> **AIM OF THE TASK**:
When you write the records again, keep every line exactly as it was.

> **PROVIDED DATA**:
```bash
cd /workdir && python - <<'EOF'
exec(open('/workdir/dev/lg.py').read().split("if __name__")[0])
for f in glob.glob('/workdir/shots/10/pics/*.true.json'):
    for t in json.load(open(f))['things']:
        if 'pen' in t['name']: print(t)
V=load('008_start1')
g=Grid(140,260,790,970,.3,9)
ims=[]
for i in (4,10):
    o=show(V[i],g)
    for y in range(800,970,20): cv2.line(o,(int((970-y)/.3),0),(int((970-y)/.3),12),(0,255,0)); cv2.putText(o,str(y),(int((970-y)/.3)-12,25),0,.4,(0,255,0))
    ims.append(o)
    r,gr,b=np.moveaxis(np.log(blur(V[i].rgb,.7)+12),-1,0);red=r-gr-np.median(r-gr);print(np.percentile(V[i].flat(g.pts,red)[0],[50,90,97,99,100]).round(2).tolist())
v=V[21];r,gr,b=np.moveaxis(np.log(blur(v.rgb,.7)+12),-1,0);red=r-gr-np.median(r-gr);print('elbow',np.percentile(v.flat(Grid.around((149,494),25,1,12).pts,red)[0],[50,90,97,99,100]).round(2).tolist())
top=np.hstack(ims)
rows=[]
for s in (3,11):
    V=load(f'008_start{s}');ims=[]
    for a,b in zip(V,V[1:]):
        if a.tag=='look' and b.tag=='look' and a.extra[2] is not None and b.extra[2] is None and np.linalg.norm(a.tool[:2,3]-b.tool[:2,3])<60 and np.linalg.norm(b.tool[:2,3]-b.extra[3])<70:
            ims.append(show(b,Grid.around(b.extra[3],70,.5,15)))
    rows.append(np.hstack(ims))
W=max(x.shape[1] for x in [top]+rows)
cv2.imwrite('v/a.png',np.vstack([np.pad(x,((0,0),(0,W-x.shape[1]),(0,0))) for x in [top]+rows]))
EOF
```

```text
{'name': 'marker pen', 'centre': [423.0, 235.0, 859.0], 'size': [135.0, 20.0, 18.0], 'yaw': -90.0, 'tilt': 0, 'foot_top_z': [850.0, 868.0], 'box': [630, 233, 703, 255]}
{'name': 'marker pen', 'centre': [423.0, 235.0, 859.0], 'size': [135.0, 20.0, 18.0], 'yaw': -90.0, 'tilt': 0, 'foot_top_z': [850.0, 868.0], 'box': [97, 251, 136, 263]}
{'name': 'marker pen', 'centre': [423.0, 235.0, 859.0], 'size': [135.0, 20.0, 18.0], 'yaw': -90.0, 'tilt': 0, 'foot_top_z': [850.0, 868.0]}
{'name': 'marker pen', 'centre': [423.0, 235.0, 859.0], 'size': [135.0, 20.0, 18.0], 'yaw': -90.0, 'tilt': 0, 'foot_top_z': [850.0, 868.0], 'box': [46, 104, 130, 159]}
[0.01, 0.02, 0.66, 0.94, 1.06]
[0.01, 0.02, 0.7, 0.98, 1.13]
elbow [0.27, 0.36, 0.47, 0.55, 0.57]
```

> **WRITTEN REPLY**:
```bash
cd /workdir && python - <<'EOF'
exec(open('/workdir/dev/lg.py').read().split("if __name__")[0])
for f in glob.glob('/workdir/shots/10/pics/*.true.json'):
    for t in json.load(open(f))['things']:
        if 'pen' in t['name']: print(t)
V=load('008_start1')
g=Grid(140,260,790,970,.3,9)
ims=[]
for i in (4,10):
    o=show(V[i],g)
    for y in range(800,970,20): cv2.line(o,(int((970-y)/.3),0),(int((970-y)/.3),12),(0,255,0)); cv2.putText(o,str(y),(int((970-y)/.3)-12,25),0,.4,(0,255,0))
    ims.append(o)
    r,gr,b=np.moveaxis(np.log(blur(V[i].rgb,.7)+12),-1,0);red=r-gr-np.median(r-gr);print(np.percentile(V[i].flat(g.pts,red)[0],[50,90,97,99,100]).round(2).tolist())
v=V[21];r,gr,b=np.moveaxis(np.log(blur(v.rgb,.7)+12),-1,0);red=r-gr-np.median(r-gr);print('elbow',np.percentile(v.flat(Grid.around((149,494),25,1,12).pts,red)[0],[50,90,97,99,100]).round(2).tolist())
top=np.hstack(ims)
rows=[]
for s in (3,11):
    V=load(f'008_start{s}');ims=[]
    for a,b in zip(V,V[1:]):
        if a.tag=='look' and b.tag=='look' and a.extra[2] is not None and b.extra[2] is None and np.linalg.norm(a.tool[:2,3]-b.tool[:2,3])<60 and np.linalg.norm(b.tool[:2,3]-b.extra[3])<70:
            ims.append(show(b,Grid.around(b.extra[3],70,.5,15)))
    rows.append(np.hstack(ims))
W=max(x.shape[1] for x in [top]+rows)
cv2.imwrite('v/a.png',np.vstack([np.pad(x,((0,0),(0,W-x.shape[1]),(0,0))) for x in [top]+rows]))
EOF
```

```text
{'name': 'marker pen', 'centre': [423.0, 235.0, 859.0], 'size': [135.0, 20.0, 18.0], 'yaw': -90.0, 'tilt': 0, 'foot_top_z': [850.0, 868.0], 'box': [630, 233, 703, 255]}
{'name': 'marker pen', 'centre': [423.0, 235.0, 859.0], 'size': [135.0, 20.0, 18.0], 'yaw': -90.0, 'tilt': 0, 'foot_top_z': [850.0, 868.0], 'box': [97, 251, 136, 263]}
{'name': 'marker pen', 'centre': [423.0, 235.0, 859.0], 'size': [135.0, 20.0, 18.0], 'yaw': -90.0, 'tilt': 0, 'foot_top_z': [850.0, 868.0]}
{'name': 'marker pen', 'centre': [423.0, 235.0, 859.0], 'size': [135.0, 20.0, 18.0], 'yaw': -90.0, 'tilt': 0, 'foot_top_z': [850.0, 868.0], 'box': [46, 104, 130, 159]}
[0.01, 0.02, 0.66, 0.94, 1.06]
[0.01, 0.02, 0.7, 0.98, 1.13]
elbow [0.27, 0.36, 0.47, 0.55, 0.57]
```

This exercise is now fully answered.